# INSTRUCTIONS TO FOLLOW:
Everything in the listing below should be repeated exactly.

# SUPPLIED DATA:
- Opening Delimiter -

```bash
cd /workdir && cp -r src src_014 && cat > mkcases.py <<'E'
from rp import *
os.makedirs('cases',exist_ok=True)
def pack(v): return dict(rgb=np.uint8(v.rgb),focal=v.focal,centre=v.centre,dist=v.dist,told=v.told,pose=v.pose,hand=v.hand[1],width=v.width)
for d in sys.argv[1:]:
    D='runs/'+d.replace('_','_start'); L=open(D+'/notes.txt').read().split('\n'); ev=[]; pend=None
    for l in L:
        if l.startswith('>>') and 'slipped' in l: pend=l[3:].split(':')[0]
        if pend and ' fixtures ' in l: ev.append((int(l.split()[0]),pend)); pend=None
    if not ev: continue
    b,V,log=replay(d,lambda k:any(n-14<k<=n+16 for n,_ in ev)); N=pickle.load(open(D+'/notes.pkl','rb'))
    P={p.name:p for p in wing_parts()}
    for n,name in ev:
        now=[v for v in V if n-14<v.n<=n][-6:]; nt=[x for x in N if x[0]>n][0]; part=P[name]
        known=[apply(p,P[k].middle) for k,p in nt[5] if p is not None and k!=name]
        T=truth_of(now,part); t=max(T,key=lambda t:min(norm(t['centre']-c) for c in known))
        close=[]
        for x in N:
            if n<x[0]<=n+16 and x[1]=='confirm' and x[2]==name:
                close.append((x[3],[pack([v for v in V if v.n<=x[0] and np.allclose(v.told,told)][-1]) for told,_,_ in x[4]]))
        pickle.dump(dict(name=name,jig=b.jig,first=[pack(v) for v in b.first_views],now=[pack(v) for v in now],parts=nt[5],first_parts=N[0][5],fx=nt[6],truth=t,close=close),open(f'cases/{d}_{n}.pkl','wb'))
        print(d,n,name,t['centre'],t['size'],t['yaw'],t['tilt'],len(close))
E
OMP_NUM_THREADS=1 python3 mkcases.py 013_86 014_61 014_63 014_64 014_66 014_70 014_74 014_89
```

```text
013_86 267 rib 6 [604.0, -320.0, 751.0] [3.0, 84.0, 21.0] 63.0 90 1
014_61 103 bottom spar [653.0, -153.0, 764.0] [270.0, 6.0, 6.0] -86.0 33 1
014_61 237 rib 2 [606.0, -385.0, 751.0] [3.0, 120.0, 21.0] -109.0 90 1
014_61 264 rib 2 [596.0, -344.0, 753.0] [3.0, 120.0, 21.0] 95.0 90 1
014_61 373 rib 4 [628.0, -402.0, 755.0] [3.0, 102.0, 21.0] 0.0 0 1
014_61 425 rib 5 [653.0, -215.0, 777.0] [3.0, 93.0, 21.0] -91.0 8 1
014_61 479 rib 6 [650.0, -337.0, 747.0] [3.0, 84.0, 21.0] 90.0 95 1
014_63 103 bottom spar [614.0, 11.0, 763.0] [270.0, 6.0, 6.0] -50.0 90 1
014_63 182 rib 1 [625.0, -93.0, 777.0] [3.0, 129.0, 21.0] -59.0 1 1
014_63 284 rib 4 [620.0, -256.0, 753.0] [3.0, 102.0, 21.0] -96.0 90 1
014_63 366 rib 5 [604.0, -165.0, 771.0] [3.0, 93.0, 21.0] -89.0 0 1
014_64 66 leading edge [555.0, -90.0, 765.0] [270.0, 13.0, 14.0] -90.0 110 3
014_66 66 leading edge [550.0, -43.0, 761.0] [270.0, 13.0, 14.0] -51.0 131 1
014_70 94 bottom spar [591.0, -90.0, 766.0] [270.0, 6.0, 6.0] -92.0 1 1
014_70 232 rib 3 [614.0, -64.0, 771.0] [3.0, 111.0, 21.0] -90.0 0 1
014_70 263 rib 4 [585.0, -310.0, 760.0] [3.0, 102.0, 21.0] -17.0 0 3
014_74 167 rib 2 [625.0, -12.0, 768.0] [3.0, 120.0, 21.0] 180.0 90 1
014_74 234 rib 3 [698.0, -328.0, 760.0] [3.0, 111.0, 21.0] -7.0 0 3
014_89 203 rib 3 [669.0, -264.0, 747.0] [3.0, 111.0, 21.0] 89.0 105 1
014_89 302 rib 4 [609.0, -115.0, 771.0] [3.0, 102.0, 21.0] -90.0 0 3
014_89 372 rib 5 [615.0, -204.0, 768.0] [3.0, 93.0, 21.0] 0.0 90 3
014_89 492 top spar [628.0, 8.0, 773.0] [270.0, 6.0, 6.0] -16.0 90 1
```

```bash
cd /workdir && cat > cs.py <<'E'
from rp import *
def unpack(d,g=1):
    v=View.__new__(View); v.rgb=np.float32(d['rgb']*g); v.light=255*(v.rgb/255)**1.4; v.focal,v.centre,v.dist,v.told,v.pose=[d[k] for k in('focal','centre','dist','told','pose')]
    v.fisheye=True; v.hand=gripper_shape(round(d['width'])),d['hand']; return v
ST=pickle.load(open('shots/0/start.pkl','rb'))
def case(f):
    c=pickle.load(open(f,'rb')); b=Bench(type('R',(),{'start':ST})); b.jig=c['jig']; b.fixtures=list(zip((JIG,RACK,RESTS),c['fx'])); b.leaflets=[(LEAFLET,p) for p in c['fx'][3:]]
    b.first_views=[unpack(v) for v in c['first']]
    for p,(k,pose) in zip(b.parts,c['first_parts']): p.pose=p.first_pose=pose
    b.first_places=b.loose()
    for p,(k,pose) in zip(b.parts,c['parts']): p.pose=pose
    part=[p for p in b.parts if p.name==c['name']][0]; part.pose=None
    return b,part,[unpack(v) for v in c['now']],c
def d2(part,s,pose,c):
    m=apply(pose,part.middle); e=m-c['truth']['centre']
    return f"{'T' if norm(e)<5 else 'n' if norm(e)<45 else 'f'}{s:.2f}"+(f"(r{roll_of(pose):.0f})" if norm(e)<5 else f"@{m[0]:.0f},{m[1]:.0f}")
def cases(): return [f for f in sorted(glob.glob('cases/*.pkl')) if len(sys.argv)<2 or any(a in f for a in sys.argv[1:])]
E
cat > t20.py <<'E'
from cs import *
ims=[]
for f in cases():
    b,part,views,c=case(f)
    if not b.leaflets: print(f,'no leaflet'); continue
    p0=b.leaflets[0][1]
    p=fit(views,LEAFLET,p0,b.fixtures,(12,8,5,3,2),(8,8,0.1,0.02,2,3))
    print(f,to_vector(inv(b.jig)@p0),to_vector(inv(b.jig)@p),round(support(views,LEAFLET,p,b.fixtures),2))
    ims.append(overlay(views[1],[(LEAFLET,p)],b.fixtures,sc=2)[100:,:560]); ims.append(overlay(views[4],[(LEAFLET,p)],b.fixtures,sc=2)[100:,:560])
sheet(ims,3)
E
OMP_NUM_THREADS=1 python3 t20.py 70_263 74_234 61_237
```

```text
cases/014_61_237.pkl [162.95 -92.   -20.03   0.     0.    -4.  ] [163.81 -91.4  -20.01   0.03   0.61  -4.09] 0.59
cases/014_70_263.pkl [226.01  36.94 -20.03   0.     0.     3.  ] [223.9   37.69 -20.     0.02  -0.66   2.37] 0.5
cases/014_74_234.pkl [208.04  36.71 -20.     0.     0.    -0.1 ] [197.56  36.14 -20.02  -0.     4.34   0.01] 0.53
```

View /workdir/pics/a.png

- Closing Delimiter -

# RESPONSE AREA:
```bash
cd /workdir && cp -r src src_014 && cat > mkcases.py <<'E'
from rp import *
os.makedirs('cases',exist_ok=True)
def pack(v): return dict(rgb=np.uint8(v.rgb),focal=v.focal,centre=v.centre,dist=v.dist,told=v.told,pose=v.pose,hand=v.hand[1],width=v.width)
for d in sys.argv[1:]:
    D='runs/'+d.replace('_','_start'); L=open(D+'/notes.txt').read().split('\n'); ev=[]; pend=None
    for l in L:
        if l.startswith('>>') and 'slipped' in l: pend=l[3:].split(':')[0]
        if pend and ' fixtures ' in l: ev.append((int(l.split()[0]),pend)); pend=None
    if not ev: continue
    b,V,log=replay(d,lambda k:any(n-14<k<=n+16 for n,_ in ev)); N=pickle.load(open(D+'/notes.pkl','rb'))
    P={p.name:p for p in wing_parts()}
    for n,name in ev:
        now=[v for v in V if n-14<v.n<=n][-6:]; nt=[x for x in N if x[0]>n][0]; part=P[name]
        known=[apply(p,P[k].middle) for k,p in nt[5] if p is not None and k!=name]
        T=truth_of(now,part); t=max(T,key=lambda t:min(norm(t['centre']-c) for c in known))
        close=[]
        for x in N:
            if n<x[0]<=n+16 and x[1]=='confirm' and x[2]==name:
                close.append((x[3],[pack([v for v in V if v.n<=x[0] and np.allclose(v.told,told)][-1]) for told,_,_ in x[4]]))
        pickle.dump(dict(name=name,jig=b.jig,first=[pack(v) for v in b.first_views],now=[pack(v) for v in now],parts=nt[5],first_parts=N[0][5],fx=nt[6],truth=t,close=close),open(f'cases/{d}_{n}.pkl','wb'))
        print(d,n,name,t['centre'],t['size'],t['yaw'],t['tilt'],len(close))
E
OMP_NUM_THREADS=1 python3 mkcases.py 013_86 014_61 014_63 014_64 014_66 014_70 014_74 014_89
```

```text
013_86 267 rib 6 [604.0, -320.0, 751.0] [3.0, 84.0, 21.0] 63.0 90 1
014_61 103 bottom spar [653.0, -153.0, 764.0] [270.0, 6.0, 6.0] -86.0 33 1
014_61 237 rib 2 [606.0, -385.0, 751.0] [3.0, 120.0, 21.0] -109.0 90 1
014_61 264 rib 2 [596.0, -344.0, 753.0] [3.0, 120.0, 21.0] 95.0 90 1
014_61 373 rib 4 [628.0, -402.0, 755.0] [3.0, 102.0, 21.0] 0.0 0 1
014_61 425 rib 5 [653.0, -215.0, 777.0] [3.0, 93.0, 21.0] -91.0 8 1
014_61 479 rib 6 [650.0, -337.0, 747.0] [3.0, 84.0, 21.0] 90.0 95 1
014_63 103 bottom spar [614.0, 11.0, 763.0] [270.0, 6.0, 6.0] -50.0 90 1
014_63 182 rib 1 [625.0, -93.0, 777.0] [3.0, 129.0, 21.0] -59.0 1 1
014_63 284 rib 4 [620.0, -256.0, 753.0] [3.0, 102.0, 21.0] -96.0 90 1
014_63 366 rib 5 [604.0, -165.0, 771.0] [3.0, 93.0, 21.0] -89.0 0 1
014_64 66 leading edge [555.0, -90.0, 765.0] [270.0, 13.0, 14.0] -90.0 110 3
014_66 66 leading edge [550.0, -43.0, 761.0] [270.0, 13.0, 14.0] -51.0 131 1
014_70 94 bottom spar [591.0, -90.0, 766.0] [270.0, 6.0, 6.0] -92.0 1 1
014_70 232 rib 3 [614.0, -64.0, 771.0] [3.0, 111.0, 21.0] -90.0 0 1
014_70 263 rib 4 [585.0, -310.0, 760.0] [3.0, 102.0, 21.0] -17.0 0 3
014_74 167 rib 2 [625.0, -12.0, 768.0] [3.0, 120.0, 21.0] 180.0 90 1
014_74 234 rib 3 [698.0, -328.0, 760.0] [3.0, 111.0, 21.0] -7.0 0 3
014_89 203 rib 3 [669.0, -264.0, 747.0] [3.0, 111.0, 21.0] 89.0 105 1
014_89 302 rib 4 [609.0, -115.0, 771.0] [3.0, 102.0, 21.0] -90.0 0 3
014_89 372 rib 5 [615.0, -204.0, 768.0] [3.0, 93.0, 21.0] 0.0 90 3
014_89 492 top spar [628.0, 8.0, 773.0] [270.0, 6.0, 6.0] -16.0 90 1
```

```bash
cd /workdir && cat > cs.py <<'E'
from rp import *
def unpack(d,g=1):
    v=View.__new__(View); v.rgb=np.float32(d['rgb']*g); v.light=255*(v.rgb/255)**1.4; v.focal,v.centre,v.dist,v.told,v.pose=[d[k] for k in('focal','centre','dist','told','pose')]
    v.fisheye=True; v.hand=gripper_shape(round(d['width'])),d['hand']; return v
ST=pickle.load(open('shots/0/start.pkl','rb'))
def case(f):
    c=pickle.load(open(f,'rb')); b=Bench(type('R',(),{'start':ST})); b.jig=c['jig']; b.fixtures=list(zip((JIG,RACK,RESTS),c['fx'])); b.leaflets=[(LEAFLET,p) for p in c['fx'][3:]]
    b.first_views=[unpack(v) for v in c['first']]
    for p,(k,pose) in zip(b.parts,c['first_parts']): p.pose=p.first_pose=pose
    b.first_places=b.loose()
    for p,(k,pose) in zip(b.parts,c['parts']): p.pose=pose
    part=[p for p in b.parts if p.name==c['name']][0]; part.pose=None
    return b,part,[unpack(v) for v in c['now']],c
def d2(part,s,pose,c):
    m=apply(pose,part.middle); e=m-c['truth']['centre']
    return f"{'T' if norm(e)<5 else 'n' if norm(e)<45 else 'f'}{s:.2f}"+(f"(r{roll_of(pose):.0f})" if norm(e)<5 else f"@{m[0]:.0f},{m[1]:.0f}")
def cases(): return [f for f in sorted(glob.glob('cases/*.pkl')) if len(sys.argv)<2 or any(a in f for a in sys.argv[1:])]
E
cat > t20.py <<'E'
from cs import *
ims=[]
for f in cases():
    b,part,views,c=case(f)
    if not b.leaflets: print(f,'no leaflet'); continue
    p0=b.leaflets[0][1]
    p=fit(views,LEAFLET,p0,b.fixtures,(12,8,5,3,2),(8,8,0.1,0.02,2,3))
    print(f,to_vector(inv(b.jig)@p0),to_vector(inv(b.jig)@p),round(support(views,LEAFLET,p,b.fixtures),2))
    ims.append(overlay(views[1],[(LEAFLET,p)],b.fixtures,sc=2)[100:,:560]); ims.append(overlay(views[4],[(LEAFLET,p)],b.fixtures,sc=2)[100:,:560])
sheet(ims,3)
E
OMP_NUM_THREADS=1 python3 t20.py 70_263 74_234 61_237
```

```text
cases/014_61_237.pkl [162.95 -92.   -20.03   0.     0.    -4.  ] [163.81 -91.4  -20.01   0.03   0.61  -4.09] 0.59
cases/014_70_263.pkl [226.01  36.94 -20.03   0.     0.     3.  ] [223.9   37.69 -20.     0.02  -0.66   2.37] 0.5
cases/014_74_234.pkl [208.04  36.71 -20.     0.     0.    -0.1 ] [197.56  36.14 -20.02  -0.     4.34   0.01] 0.53
```

View /workdir/pics/a.png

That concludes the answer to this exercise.